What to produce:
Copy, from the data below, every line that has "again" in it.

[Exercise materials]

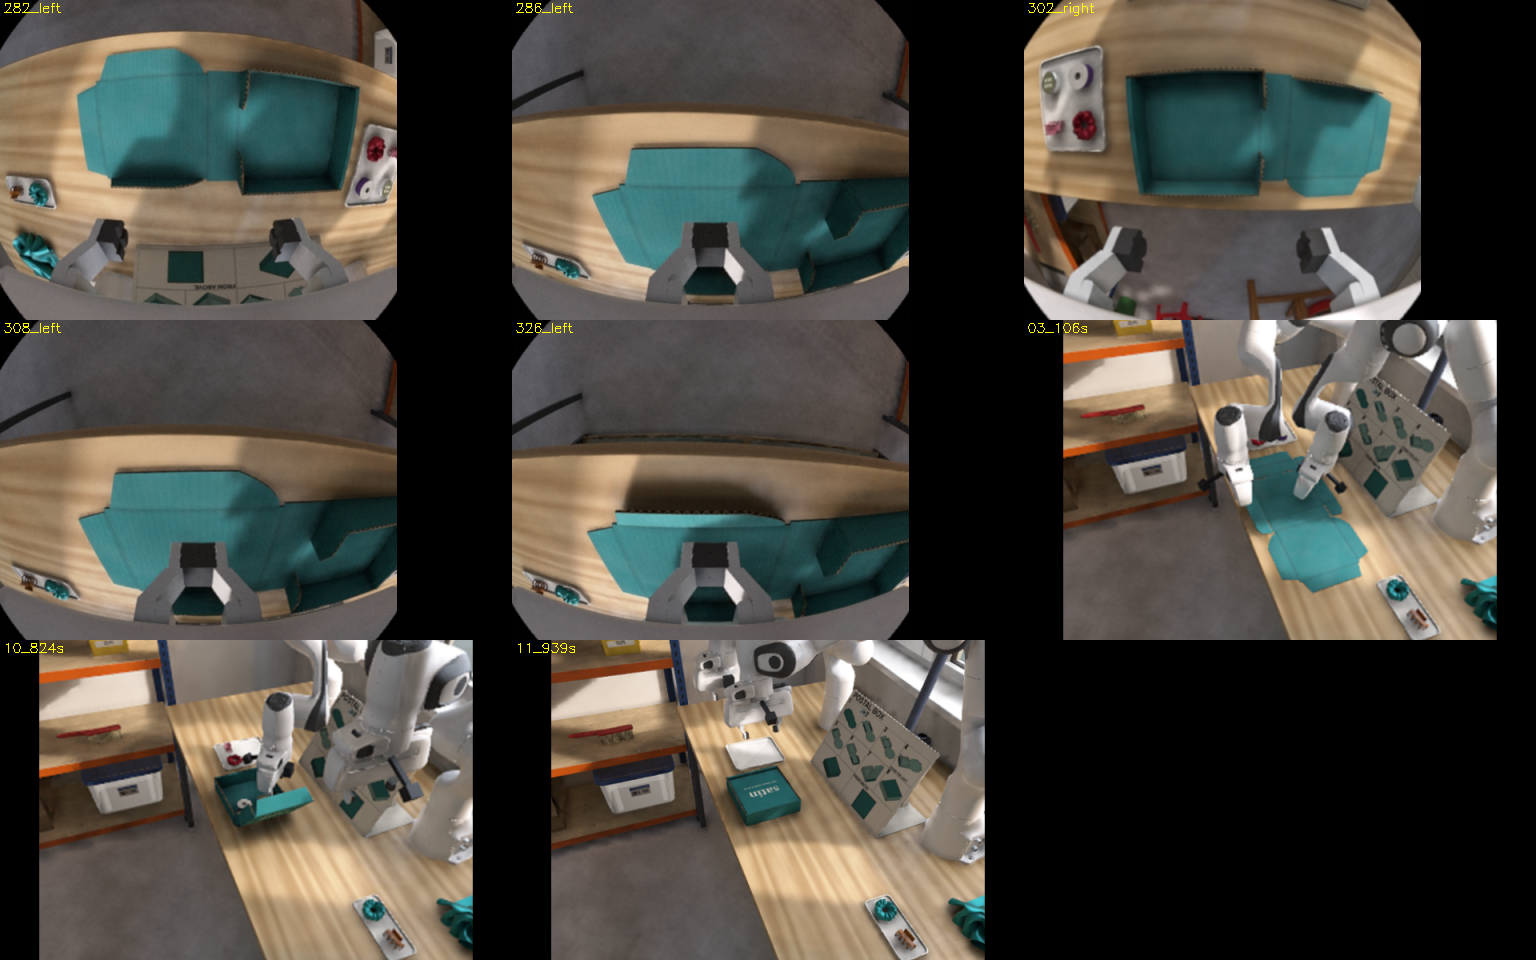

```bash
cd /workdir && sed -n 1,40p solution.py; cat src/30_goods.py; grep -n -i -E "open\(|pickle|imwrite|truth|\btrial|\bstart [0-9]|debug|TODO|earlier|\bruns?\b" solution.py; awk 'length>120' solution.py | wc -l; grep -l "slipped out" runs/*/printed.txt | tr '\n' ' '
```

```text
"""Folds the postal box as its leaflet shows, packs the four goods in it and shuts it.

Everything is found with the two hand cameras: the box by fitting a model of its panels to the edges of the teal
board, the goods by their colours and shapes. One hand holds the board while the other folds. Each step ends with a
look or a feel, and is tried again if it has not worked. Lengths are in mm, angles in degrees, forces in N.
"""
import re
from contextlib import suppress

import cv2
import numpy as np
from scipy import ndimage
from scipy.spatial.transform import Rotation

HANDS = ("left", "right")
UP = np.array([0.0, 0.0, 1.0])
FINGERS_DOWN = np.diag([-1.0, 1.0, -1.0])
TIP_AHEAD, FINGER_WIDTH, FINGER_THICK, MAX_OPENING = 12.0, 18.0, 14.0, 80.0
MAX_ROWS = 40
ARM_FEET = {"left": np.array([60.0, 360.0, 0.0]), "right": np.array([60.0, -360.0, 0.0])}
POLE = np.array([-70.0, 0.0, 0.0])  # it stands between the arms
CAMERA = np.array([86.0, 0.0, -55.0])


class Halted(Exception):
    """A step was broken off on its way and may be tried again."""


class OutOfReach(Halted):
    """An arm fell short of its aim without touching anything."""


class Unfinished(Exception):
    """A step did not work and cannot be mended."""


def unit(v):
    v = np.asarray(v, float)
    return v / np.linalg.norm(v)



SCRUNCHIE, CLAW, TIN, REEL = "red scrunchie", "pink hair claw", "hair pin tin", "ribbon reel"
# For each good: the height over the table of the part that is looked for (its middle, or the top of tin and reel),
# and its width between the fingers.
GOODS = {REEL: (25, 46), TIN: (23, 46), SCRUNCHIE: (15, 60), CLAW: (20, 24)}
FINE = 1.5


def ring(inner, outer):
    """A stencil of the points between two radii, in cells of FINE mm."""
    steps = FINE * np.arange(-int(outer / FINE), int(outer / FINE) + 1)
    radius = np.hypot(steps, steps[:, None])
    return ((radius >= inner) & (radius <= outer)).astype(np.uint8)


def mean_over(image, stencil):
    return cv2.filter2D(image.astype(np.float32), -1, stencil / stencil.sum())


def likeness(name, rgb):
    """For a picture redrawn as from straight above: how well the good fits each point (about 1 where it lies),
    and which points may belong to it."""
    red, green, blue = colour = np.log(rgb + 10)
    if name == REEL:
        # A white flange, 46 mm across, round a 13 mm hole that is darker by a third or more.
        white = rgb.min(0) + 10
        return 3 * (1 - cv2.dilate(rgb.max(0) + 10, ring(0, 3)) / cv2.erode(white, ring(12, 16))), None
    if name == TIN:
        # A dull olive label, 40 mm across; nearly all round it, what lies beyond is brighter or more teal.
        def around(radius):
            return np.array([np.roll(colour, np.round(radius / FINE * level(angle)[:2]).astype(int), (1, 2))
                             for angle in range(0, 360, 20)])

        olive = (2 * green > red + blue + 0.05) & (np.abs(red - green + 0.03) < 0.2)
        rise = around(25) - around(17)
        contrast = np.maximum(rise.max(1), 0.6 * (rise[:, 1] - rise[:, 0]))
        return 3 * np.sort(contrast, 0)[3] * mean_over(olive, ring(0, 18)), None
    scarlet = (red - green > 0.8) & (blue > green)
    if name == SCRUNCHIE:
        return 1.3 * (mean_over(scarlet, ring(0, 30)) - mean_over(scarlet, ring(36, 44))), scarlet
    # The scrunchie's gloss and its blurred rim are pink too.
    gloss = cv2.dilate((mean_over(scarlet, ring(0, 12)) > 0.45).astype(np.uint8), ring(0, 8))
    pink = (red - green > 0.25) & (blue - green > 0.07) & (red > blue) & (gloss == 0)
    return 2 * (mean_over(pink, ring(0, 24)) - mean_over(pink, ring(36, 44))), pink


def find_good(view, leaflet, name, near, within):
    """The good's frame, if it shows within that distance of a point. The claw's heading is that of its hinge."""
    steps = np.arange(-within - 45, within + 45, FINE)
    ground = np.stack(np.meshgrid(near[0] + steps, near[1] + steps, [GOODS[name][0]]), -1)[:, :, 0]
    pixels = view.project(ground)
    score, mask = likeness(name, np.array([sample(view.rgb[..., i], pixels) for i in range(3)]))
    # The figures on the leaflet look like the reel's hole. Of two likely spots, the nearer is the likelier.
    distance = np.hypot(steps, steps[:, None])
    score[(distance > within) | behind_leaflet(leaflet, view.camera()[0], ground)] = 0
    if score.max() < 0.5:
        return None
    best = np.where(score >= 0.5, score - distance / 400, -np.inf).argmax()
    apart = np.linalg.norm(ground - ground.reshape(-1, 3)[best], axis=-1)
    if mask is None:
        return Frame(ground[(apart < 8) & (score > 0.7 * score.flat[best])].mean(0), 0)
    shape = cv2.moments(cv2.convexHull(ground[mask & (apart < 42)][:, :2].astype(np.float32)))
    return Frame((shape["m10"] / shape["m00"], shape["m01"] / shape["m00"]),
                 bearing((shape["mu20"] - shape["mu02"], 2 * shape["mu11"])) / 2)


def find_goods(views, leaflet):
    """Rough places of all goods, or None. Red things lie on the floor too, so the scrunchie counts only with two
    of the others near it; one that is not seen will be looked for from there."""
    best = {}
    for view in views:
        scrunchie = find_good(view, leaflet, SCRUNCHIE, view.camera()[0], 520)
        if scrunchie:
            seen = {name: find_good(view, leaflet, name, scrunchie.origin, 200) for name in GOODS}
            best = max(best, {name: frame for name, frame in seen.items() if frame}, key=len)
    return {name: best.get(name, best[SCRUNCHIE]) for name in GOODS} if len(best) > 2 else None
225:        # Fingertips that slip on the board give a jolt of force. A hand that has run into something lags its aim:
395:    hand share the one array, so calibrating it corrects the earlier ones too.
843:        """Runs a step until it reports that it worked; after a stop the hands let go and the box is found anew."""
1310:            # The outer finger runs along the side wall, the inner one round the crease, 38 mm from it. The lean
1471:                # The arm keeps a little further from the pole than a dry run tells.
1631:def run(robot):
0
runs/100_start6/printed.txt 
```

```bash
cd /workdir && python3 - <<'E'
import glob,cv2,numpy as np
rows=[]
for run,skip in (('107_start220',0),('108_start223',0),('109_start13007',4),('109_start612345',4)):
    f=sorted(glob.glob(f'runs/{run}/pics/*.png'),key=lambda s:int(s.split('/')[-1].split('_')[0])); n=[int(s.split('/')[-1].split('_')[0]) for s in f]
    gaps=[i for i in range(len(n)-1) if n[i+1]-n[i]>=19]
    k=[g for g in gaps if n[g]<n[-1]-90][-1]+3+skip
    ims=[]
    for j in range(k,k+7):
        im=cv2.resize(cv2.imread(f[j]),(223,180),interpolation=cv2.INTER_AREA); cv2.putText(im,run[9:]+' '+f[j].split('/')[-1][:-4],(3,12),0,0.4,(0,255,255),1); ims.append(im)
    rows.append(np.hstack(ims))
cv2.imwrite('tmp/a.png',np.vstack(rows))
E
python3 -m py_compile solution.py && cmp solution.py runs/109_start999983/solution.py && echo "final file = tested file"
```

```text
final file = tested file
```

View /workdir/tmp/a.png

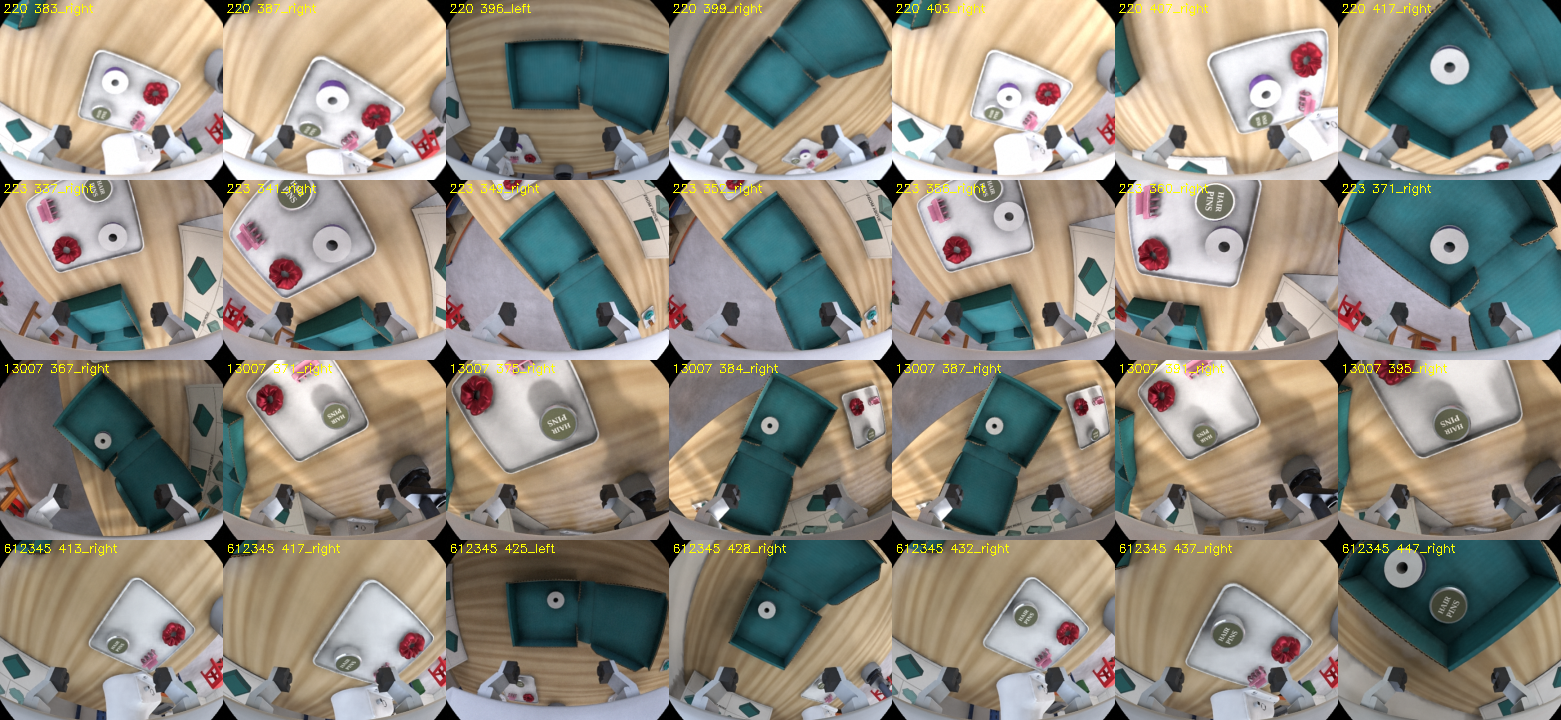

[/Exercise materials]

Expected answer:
look or a feel, and is tried again if it has not worked. Lengths are in mm, angles in degrees, forces in N.
    """A step was broken off on its way and may be tried again."""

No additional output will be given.